Aku menatap dua wanita beda generasi di depanku. Aku melipat tanganku di dada kemudian menatap mereka satu persatu.

“Ngapain kamu menatap kami seperti itu?” Dara tidak terima dengan tatapanku. Ini membuatku semakin ingin mengerjainya, andai boleh diizinkan.

“Jadi, jika kalian berdua tidak terima Lala masuk penjara atas kasus perampokan, itu artinya kalian berdua adalah dalangnya!” Seketika mulut mereka terdiam usai mendengar pernyataanku.

“Jangan asal menuduh! Itu fitnah!” jari telunjuk Dara diarahkan padaku. Aku terkekeh melihat dua wanita ini. 

“Langsung ke kantor polisi saja. Polisi sudah mengantongi bukti berupa video saat Lala dan teman lelakinya sedang beraksi!” 

“Apa? Bukti?” Nani terdengar tidak percaya saat aku mengatakan bukti sudah didapatkan polisi.

Wajah mereka berdua berubah pucat kemudian pergi begitu saja. Bisa dipastikan jika Lala menghubungi mereka berdua. Kemudian mereka datang ke restoran untuk memarahiku.

“Begitu saja kemampuannya?” Maya terkekeh di sampingku usai melihat sikap kedua wanita itu.

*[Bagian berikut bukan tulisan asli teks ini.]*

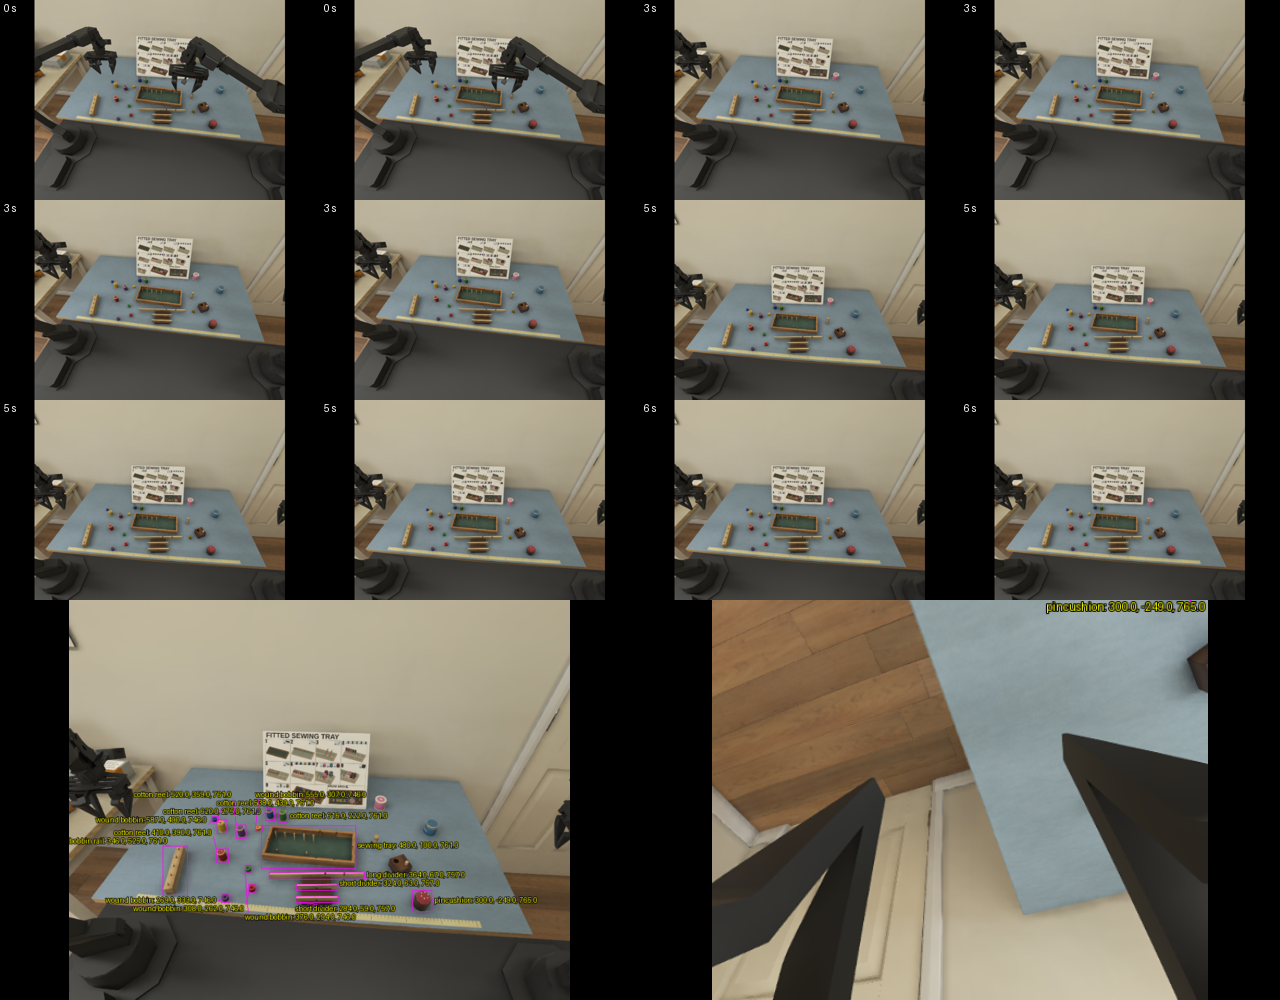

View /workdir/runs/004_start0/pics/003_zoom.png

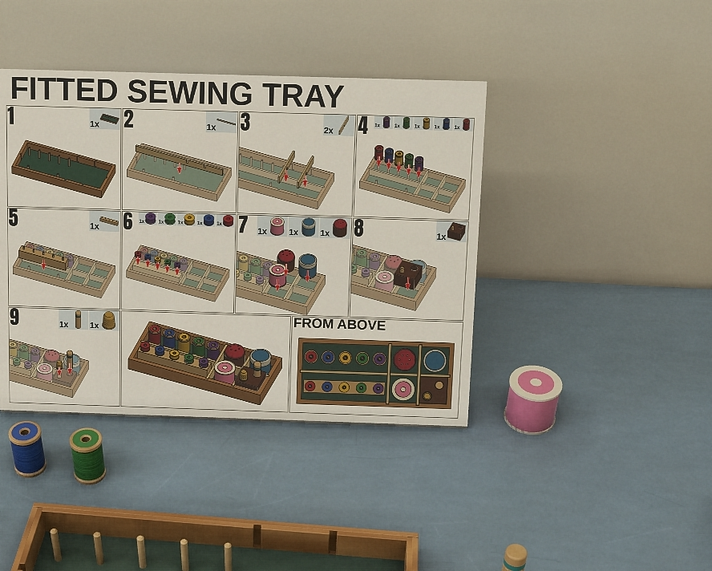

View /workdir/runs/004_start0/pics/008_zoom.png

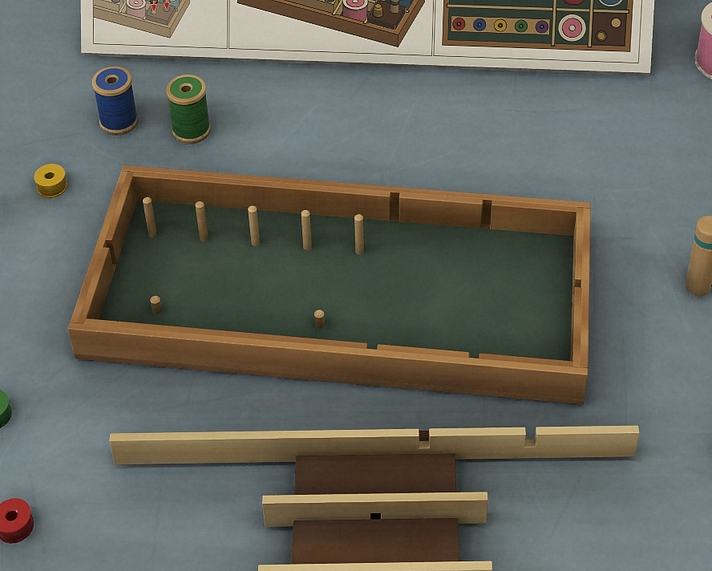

“Begitulah, May. Lebih baik kita jalan-jalan saja bagaimana? Sudah lama sekali kita tidak cuci mata bareng!” Aku dan Maya mengunjungi salah satu pusat perbelanjaan di kota ini. Aku sudah meminta polisi mengurus semua kasus Lala sehingga aku bisa cukup tenang. Meski aku bisa menduga akan ada lagi gangguan dari keluarga benalu. Aku sudah tidak takut lagi pada mereka termasuk Mas Bagas.

“Maya, Rista!” Seseorang melambaikan tangan ke arah kami. Sosok lelaki yang aku kenali saat masih sekolah. 

Lelaki memakai kemeja lengkap dengan jas berwarna hitam berlari kecil menghampiri kami berdua.

“Angga!” Maya berhasil menebak sosok yang ada di depan kami berdua.

“Kamu Angga yang dulu sering dibully teman-teman bukan?” Angga mengangguk cepat disertai senyum manisnya. Senyum yang sama saat dia masih sekolah.

“Apa kabar kalian berdua?”

“Alhamdulillah, kami berdua sangat baik sekali!” Jawabku diselingi tawa.

Kami akhirnya memilih di salah satu cafe sekedar mengobrol bersama teman lama. Aku merasa diawasi oleh seseorang di sekitarku. Entah siapa dan aku sementara tidak mau berurusan dengannya.